Children haven’t been as indoctrinated into the adult way of thinking, which gives them an enormous advantage. Things just are what they are to a child, without all that negative added meaning. A child who is molested doesn’t ponder the loss of their innocence or dwell on the perceived inappropriateness of such actions and what it all means (until adults encourage them to); they just react according to what the experience offered, be it positive, negative, or somewhere in between. Since this twisted web of abstract thinking is what adds a great deal of unnecessary pain to numerous situations, children fare much, much better than adults simply because they are less prone to add destructive meaning to different experiences.

B) Kids are forgiving and don’t hold grudges
Children are forgiving. They don’t hold grudges for long, and they come equipped with the mindset and desire to love everyone. This can seem at odds at times with the mindset of adults, whose reaction to an injury is generally to want to blame, punish, and retaliate against others as part of their own personal seek and destroy mission. Kids react to hurt like Buddha, adults react like Dirty Harry. In this regard, our kids are much smarter than we are, and we should all strive to be more like children.

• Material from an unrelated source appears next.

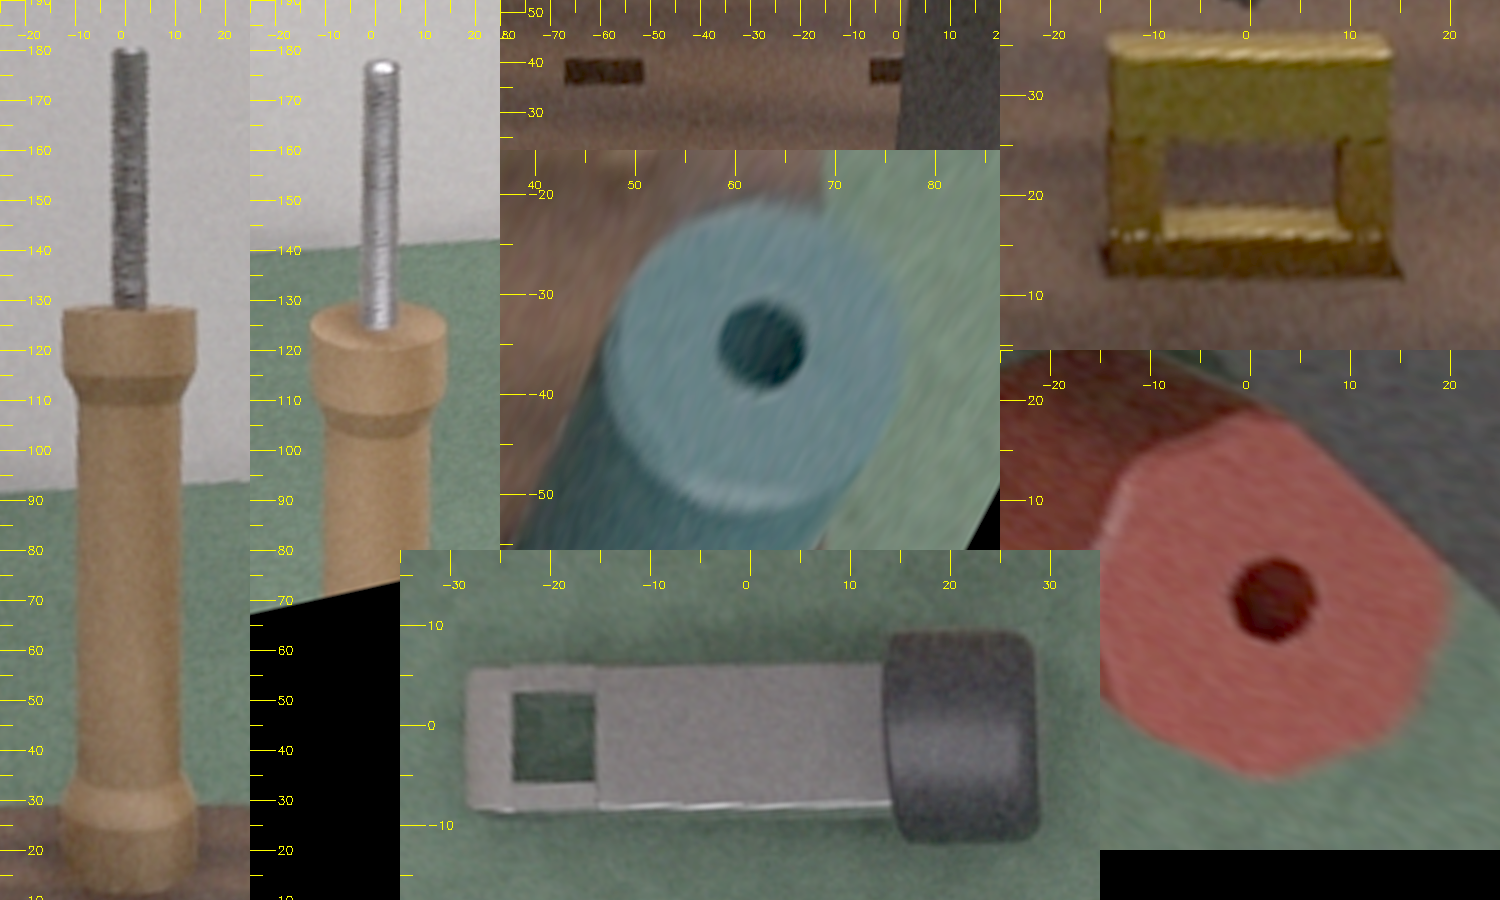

Parents should always make it their goal to encourage and support this natural compassion by avoiding responses of anger, revenge, or condemnation. Such responses will always exasperate the suffering everyone feels and cut a deeper wound in the victim. Meanwhile, responses of compassion, forgiveness and reconciliation will always heal past scars and remove the injury, not to mention help prevent conflict from escalating further. Let kids be kids, and let their natural compassion take over, not the other way around. If it doesn’t surface on its own, it’s your job to awaken it. The true theft of innocence will only come when this compassion is lost and kids are encouraged to think in terms of revenge and condemnation.

C) Kids are resilient
A child’s thirst and love for life is hard to spoil. They have a unique knack for bouncing right back from even extreme adversity, so long as it doesn’t go on for too long and they have the right attitude and perspective to bounce back to. Their positive outlook on life isn’t easily taken away.

D) Children aren’t as dependent on control
A child’s helplessness and dependence upon adults is in some ways a blessing, because it means that they don’t struggle with the same issues of control that adults do. A perceived loss of control or autonomy is notorious for causing psychological injury in adults. Children are used to existing in a relatively powerless state, and so this prevents a hyper-inflated sense of control from causing unnecessary injury.

E) Children are less egocentric
Nature designed children to make mistakes and fall flat on their face. The parts of their brain that regulate social perfection are less active, allowing them to be less affected by what others think about them. For instance, a child throwing a tantrum in the store feels less self-conscious and embarrassed than you do. Because of this, childhood traumas are less likely to scar their ego . . . unless adults create the type of conditions that would promote such scars.